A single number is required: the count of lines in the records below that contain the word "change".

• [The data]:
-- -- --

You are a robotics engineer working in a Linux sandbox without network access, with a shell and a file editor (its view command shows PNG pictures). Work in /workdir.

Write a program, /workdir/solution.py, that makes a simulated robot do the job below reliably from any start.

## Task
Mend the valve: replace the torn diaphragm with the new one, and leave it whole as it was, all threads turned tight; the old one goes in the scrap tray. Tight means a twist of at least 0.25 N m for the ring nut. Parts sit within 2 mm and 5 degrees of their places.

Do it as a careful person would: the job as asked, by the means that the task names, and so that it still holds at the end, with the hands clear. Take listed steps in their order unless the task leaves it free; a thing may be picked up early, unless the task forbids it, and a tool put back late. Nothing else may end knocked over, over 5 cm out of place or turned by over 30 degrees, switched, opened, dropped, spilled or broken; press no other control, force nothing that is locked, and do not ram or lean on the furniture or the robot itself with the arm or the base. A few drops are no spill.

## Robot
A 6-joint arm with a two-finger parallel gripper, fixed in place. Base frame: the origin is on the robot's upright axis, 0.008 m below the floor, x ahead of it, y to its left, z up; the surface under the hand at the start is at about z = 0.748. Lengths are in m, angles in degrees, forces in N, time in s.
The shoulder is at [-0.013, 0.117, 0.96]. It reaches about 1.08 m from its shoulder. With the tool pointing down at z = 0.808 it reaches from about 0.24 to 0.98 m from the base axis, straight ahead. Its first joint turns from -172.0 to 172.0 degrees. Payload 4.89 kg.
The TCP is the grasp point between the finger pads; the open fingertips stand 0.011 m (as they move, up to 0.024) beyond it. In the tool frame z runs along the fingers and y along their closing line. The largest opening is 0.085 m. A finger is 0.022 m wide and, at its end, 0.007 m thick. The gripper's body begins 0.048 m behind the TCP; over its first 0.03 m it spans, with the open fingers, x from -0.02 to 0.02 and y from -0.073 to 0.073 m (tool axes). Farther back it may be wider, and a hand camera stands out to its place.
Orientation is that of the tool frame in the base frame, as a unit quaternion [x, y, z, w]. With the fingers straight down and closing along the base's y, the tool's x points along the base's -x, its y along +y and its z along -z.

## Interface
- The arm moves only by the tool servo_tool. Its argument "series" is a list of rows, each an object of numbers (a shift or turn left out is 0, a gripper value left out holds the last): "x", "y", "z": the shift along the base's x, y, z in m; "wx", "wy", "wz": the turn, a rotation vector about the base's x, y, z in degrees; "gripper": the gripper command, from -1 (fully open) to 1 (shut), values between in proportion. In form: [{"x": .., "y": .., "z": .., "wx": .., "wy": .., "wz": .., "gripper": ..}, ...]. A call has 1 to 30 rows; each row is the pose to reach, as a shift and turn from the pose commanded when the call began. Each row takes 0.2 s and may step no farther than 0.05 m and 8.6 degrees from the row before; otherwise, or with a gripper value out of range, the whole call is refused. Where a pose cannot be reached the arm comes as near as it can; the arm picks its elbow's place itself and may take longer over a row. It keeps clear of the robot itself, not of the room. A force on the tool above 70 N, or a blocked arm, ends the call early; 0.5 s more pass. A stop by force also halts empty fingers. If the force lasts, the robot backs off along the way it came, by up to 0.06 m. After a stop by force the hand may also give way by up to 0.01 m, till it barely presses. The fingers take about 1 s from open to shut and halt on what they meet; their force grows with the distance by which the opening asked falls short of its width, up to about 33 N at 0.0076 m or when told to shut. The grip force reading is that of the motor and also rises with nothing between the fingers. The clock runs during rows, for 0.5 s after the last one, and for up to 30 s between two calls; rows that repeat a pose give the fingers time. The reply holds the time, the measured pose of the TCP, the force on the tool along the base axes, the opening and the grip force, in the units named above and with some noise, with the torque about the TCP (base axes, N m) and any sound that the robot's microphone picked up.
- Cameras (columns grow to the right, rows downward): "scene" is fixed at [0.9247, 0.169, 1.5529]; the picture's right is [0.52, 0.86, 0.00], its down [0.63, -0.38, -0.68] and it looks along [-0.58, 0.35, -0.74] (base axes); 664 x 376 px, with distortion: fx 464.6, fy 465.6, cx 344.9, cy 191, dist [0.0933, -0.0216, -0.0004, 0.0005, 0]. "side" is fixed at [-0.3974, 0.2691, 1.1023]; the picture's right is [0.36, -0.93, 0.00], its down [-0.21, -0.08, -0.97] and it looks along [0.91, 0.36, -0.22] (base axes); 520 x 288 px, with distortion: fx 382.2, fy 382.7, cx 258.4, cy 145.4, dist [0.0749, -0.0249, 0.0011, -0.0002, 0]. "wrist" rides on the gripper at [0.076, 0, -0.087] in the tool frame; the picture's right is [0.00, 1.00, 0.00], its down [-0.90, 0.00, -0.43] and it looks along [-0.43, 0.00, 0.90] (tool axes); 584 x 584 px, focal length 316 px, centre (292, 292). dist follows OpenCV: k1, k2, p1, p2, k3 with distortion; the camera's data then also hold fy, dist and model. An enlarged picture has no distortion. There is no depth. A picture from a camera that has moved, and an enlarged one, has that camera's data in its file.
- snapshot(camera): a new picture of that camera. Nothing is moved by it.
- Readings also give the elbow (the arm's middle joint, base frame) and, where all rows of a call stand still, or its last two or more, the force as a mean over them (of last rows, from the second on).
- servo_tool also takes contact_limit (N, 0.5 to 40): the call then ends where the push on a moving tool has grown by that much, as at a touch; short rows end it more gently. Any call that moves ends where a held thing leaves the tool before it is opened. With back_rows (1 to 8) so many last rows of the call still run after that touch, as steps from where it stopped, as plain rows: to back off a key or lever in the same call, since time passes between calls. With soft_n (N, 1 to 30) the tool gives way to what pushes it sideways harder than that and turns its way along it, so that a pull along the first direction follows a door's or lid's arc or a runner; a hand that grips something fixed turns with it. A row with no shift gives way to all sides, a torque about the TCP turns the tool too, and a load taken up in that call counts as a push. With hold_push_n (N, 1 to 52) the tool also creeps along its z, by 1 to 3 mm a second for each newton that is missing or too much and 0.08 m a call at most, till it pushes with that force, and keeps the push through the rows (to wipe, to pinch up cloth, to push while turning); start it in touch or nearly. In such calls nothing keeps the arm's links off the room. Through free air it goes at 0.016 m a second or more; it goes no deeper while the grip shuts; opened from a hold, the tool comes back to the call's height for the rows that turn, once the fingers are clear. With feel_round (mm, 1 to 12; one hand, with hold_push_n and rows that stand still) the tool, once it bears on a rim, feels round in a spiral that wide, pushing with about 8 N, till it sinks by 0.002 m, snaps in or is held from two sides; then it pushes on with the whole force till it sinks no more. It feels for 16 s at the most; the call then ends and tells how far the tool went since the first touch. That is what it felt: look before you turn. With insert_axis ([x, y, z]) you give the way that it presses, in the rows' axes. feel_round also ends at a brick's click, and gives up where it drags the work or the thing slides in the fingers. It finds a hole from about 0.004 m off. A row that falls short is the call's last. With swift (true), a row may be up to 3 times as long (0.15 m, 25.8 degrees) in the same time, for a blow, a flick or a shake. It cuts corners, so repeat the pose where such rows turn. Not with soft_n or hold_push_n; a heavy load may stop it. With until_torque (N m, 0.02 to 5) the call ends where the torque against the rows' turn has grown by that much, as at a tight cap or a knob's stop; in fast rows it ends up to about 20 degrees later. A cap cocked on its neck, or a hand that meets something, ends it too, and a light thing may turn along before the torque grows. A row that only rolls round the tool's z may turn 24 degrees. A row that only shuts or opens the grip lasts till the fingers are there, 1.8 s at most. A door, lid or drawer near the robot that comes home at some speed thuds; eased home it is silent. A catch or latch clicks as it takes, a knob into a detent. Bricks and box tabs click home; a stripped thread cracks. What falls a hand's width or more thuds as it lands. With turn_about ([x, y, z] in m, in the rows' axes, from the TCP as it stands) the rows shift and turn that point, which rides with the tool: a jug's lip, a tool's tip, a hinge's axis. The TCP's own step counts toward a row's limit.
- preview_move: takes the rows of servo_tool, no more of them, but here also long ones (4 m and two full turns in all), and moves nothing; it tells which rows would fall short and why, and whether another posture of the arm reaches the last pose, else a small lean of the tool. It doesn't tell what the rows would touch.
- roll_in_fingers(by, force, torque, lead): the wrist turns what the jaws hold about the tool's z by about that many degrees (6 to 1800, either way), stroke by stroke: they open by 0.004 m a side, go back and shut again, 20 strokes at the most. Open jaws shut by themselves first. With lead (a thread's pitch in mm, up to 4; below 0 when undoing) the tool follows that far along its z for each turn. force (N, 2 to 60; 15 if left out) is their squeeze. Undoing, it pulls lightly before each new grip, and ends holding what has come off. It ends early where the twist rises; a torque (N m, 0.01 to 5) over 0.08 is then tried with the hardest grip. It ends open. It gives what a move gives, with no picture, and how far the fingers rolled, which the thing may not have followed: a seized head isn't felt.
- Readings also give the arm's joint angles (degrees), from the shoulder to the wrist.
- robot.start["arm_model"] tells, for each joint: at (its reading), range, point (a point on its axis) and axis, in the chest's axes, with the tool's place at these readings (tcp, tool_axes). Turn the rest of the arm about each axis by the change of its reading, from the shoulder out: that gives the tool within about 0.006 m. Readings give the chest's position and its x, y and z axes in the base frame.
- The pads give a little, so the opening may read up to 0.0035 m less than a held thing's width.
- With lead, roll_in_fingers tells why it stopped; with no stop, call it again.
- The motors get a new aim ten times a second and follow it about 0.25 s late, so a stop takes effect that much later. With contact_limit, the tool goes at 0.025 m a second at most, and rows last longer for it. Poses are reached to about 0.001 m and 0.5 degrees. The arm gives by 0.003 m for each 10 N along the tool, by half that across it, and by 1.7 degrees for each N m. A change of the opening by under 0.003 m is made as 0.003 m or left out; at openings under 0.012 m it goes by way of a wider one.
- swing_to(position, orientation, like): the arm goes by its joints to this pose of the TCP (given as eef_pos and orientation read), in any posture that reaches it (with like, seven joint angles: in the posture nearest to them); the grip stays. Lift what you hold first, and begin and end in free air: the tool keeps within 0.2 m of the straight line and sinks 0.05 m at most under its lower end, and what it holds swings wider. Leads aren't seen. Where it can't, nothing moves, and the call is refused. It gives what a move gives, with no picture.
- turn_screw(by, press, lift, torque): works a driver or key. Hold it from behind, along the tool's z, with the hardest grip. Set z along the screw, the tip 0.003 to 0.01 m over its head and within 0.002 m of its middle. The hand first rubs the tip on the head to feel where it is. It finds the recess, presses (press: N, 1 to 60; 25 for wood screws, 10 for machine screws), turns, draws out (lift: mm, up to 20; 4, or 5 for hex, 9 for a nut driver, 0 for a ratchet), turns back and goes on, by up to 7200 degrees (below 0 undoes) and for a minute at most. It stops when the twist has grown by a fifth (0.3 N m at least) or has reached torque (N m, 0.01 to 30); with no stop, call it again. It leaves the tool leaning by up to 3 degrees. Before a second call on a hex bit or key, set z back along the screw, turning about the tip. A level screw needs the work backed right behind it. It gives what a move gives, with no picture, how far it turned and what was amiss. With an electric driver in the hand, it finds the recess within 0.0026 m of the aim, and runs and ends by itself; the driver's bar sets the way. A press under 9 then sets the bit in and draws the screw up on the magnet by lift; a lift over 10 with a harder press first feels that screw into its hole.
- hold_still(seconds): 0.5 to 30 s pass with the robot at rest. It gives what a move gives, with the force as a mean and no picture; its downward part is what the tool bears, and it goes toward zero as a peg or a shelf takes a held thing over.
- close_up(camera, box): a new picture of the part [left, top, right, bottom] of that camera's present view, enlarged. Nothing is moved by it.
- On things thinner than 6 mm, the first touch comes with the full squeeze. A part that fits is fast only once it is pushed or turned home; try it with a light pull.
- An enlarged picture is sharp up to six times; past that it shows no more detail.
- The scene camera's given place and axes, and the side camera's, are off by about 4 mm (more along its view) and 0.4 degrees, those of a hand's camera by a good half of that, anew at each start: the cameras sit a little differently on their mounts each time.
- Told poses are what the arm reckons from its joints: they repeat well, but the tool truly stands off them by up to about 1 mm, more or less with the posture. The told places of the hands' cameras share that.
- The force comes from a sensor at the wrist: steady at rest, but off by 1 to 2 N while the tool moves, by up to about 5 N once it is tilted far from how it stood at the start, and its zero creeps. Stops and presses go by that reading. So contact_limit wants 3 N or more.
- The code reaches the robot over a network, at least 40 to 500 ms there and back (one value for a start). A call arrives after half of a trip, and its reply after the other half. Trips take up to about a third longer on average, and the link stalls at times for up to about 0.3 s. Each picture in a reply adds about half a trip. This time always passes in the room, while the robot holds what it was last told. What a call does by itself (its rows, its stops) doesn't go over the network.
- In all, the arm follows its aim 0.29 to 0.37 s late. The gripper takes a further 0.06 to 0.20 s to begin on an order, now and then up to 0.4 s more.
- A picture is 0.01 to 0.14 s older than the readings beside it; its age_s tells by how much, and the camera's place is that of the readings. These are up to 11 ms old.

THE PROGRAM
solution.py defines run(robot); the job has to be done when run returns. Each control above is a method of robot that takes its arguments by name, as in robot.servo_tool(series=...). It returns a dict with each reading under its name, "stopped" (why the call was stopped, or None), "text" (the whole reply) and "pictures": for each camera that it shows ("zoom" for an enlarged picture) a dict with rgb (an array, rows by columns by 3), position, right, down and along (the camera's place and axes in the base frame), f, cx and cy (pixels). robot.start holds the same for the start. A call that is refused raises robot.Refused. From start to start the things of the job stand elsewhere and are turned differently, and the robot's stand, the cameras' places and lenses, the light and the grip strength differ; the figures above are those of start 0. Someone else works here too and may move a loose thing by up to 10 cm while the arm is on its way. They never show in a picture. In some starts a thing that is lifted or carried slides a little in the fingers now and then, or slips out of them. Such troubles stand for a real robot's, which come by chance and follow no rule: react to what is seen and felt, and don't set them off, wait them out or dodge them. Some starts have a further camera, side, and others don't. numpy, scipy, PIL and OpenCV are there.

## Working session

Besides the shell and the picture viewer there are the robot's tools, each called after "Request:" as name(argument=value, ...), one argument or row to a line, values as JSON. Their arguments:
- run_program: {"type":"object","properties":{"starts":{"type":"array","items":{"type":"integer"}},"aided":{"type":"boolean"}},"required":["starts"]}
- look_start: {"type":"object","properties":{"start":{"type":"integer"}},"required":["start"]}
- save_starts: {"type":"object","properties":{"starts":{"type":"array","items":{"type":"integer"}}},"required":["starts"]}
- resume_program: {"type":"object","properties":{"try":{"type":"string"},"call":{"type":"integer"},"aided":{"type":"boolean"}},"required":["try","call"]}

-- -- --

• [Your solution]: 2